I chose the aforementioned line from Van Der Vliet Oloomi's writing because I have always felt like hiding the person I used to be. This may sound silly because I am young, only a mere 22 years spent on Earth, but if you think about it, that's two decades, and that feels like a really long time. When I first came to Sacred Heart, I saw it as an opportunity to be the person I wanted to be, rather than the person everyone thought I was at home. I wanted to find my own identity. 

The easiest example I can think of is my mother always telling me I am "so sensitive." Mothers are always right, and if my mother tells me I'm sensitive, this must be true. I adopt a sensitive personality when I am home because that is what is expected of me. 

However, when I'm in a new environment, totally independent, I can be whoever I want to be.

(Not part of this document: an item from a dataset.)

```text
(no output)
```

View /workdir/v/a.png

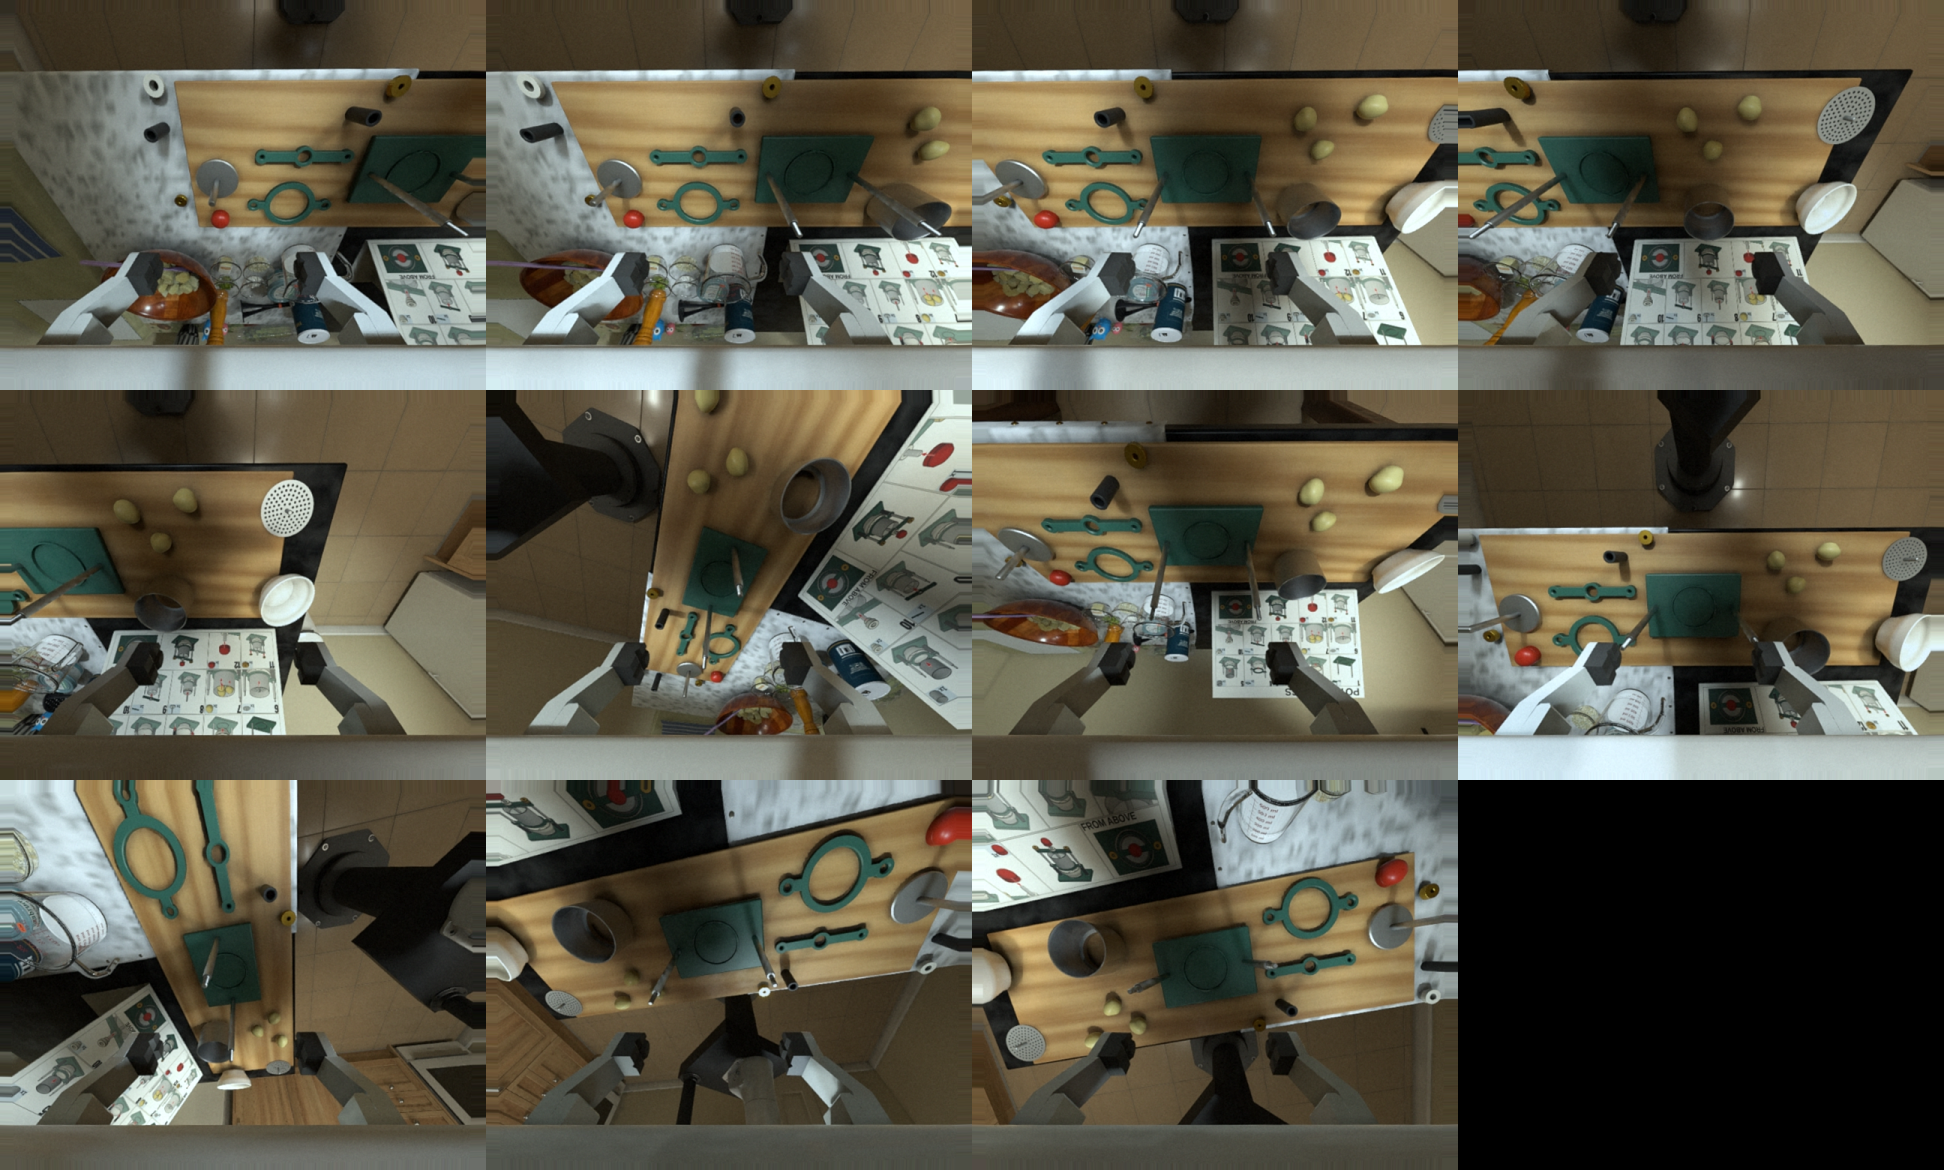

Being stuck in a high school where you didn't feel like anyone really liked you certainly felt like being lost at sea, as Van Der Vliet Oloomi writes. You don't know which way to paddle because you can't tell North from South, you don't know if you should trust your instincts, you don't know if it's even worth trying to find your way, or to just give up and let the waves carry you.

Van Der Vliet Oloomi's quote emphasizes holding onto the things that make us who we are. The lines and fissures, the hurt that we felt in the past, have molded us to be the people we are today.  We spend so much time trying to glue ourselves together and hide the faults, instead of bearing them proudly. 

"Lights from the infrequent cars on the highway can't penetrate this envelope of darkness, as if the entire universe were lit by this one dangling bulb. For the moths, this is an absolute truth. They flutter on silent wings like drunks, banging into the house, porch posts, the small overhang that shelters our front door" (Ewan).

When I read Ewan's piece, I felt the isolation, the remoteness of her childhood. To say that the "entire universe" seemed to be lit by one bulb captures the contrasting image of light against dark: light being her home, dark being the unknown of the world. I relate to this and can picture it perfectly because I also live in an extremely rural and isolated town. My father and I never watched the moths together, but Ewan's writing is so descriptive and imaginative that it feels like I did. 

I can hear the loud silence in the author's writing as well. In a town where the only outdoor light is from your porch bulb, the only sound you hear is the crickets singing. The personification of the months as "drunks" helps the reader picture the moths blindly bouncing into the bulb, acting purely on instinct and attraction. You get the feeling that they are dull and mindless creatures.

The second chapter of Tell It Slant explains that writers can say a lot about a character through a specific story. I believe the line I chose from Ewan's story encompasses this concept. She is not explicitly saying that she has special memories with her father -- instead, she writes tht her father taught her about magic powder on moth's wings that make them fly. She did not write that in her memory of the big moth, she realized her father wasn't capable of everything like children often believe -- instead, she writes that her father can't fix the moth. There are some things that can't be undone, even by our superhero parents. 

I hope to accomplish a similar effect in my writing. There are many small, special moments I know I can write about. It's just a matter of finding the right one and expressing the right idea.